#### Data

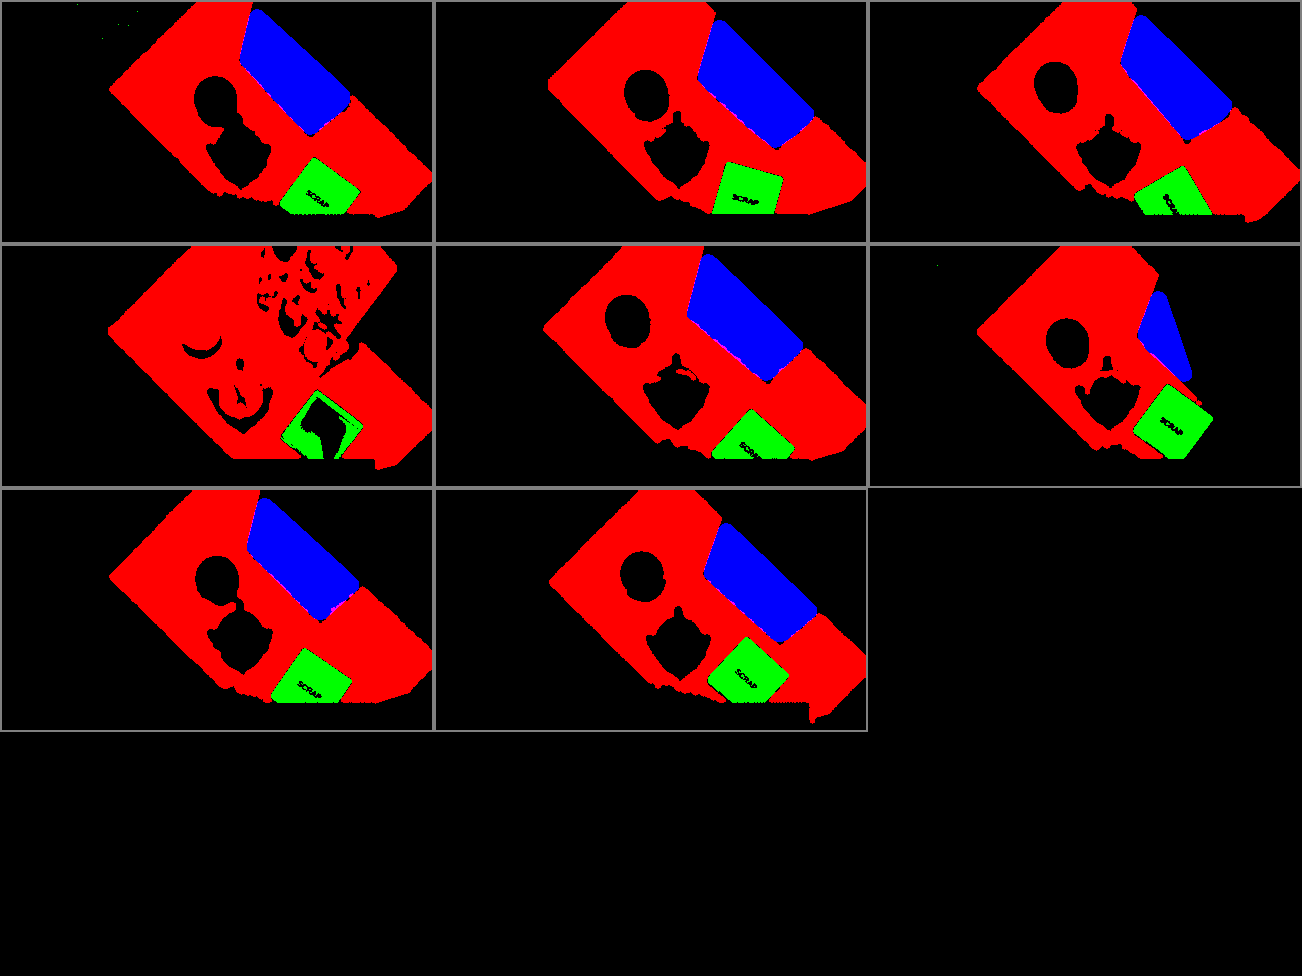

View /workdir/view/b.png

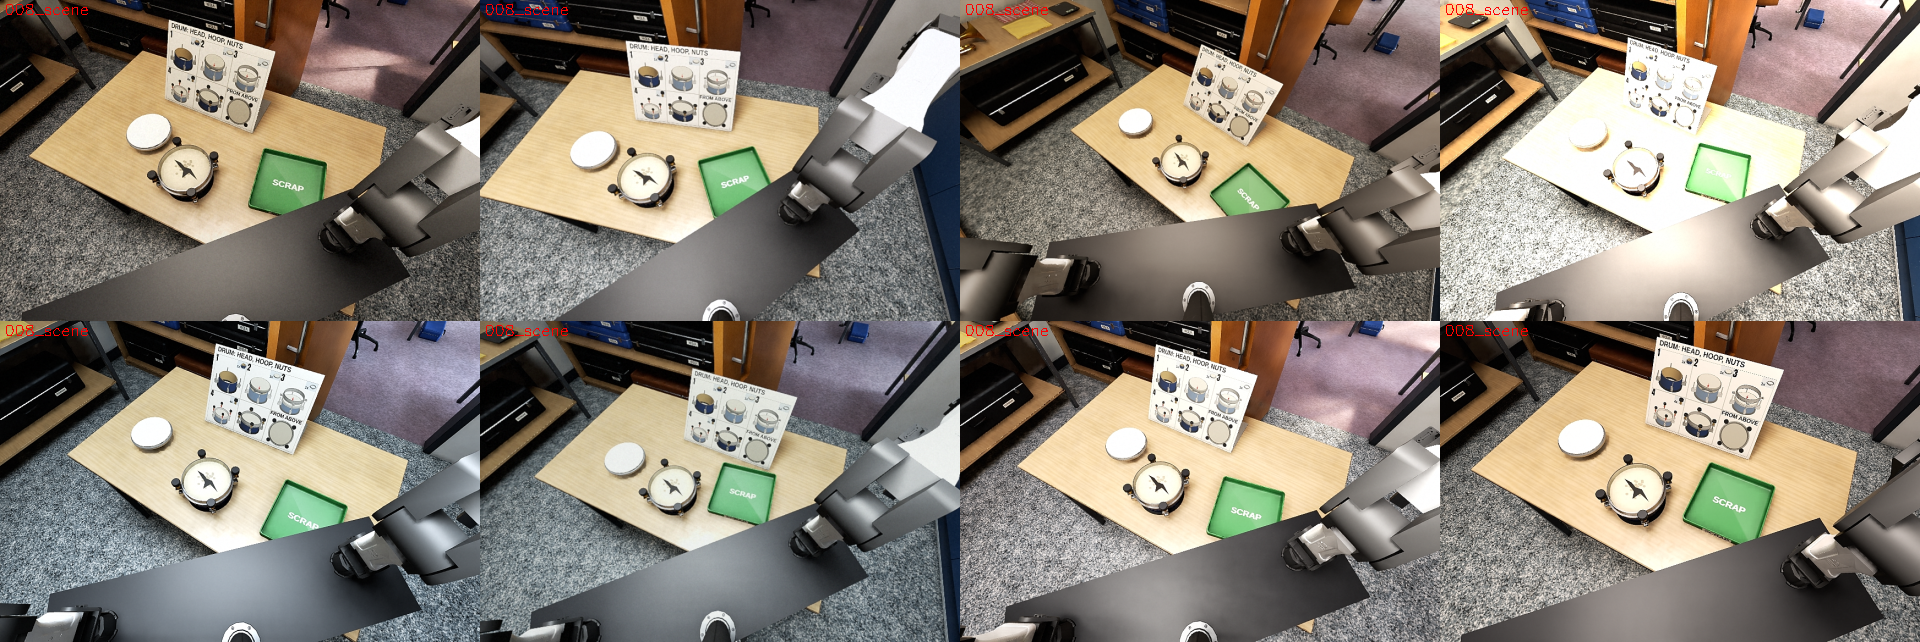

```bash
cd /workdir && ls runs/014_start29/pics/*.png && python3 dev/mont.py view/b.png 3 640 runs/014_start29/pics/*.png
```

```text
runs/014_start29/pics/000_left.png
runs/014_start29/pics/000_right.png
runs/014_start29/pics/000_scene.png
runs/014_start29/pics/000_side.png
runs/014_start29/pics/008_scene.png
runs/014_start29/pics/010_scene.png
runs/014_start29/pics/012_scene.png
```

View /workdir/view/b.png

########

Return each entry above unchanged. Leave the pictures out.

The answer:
View /workdir/view/b.png


```bash
cd /workdir && ls runs/014_start29/pics/*.png && python3 dev/mont.py view/b.png 3 640 runs/014_start29/pics/*.png
```

```text
runs/014_start29/pics/000_left.png
runs/014_start29/pics/000_right.png
runs/014_start29/pics/000_scene.png
runs/014_start29/pics/000_side.png
runs/014_start29/pics/008_scene.png
runs/014_start29/pics/010_scene.png
runs/014_start29/pics/012_scene.png
```

View /workdir/view/b.png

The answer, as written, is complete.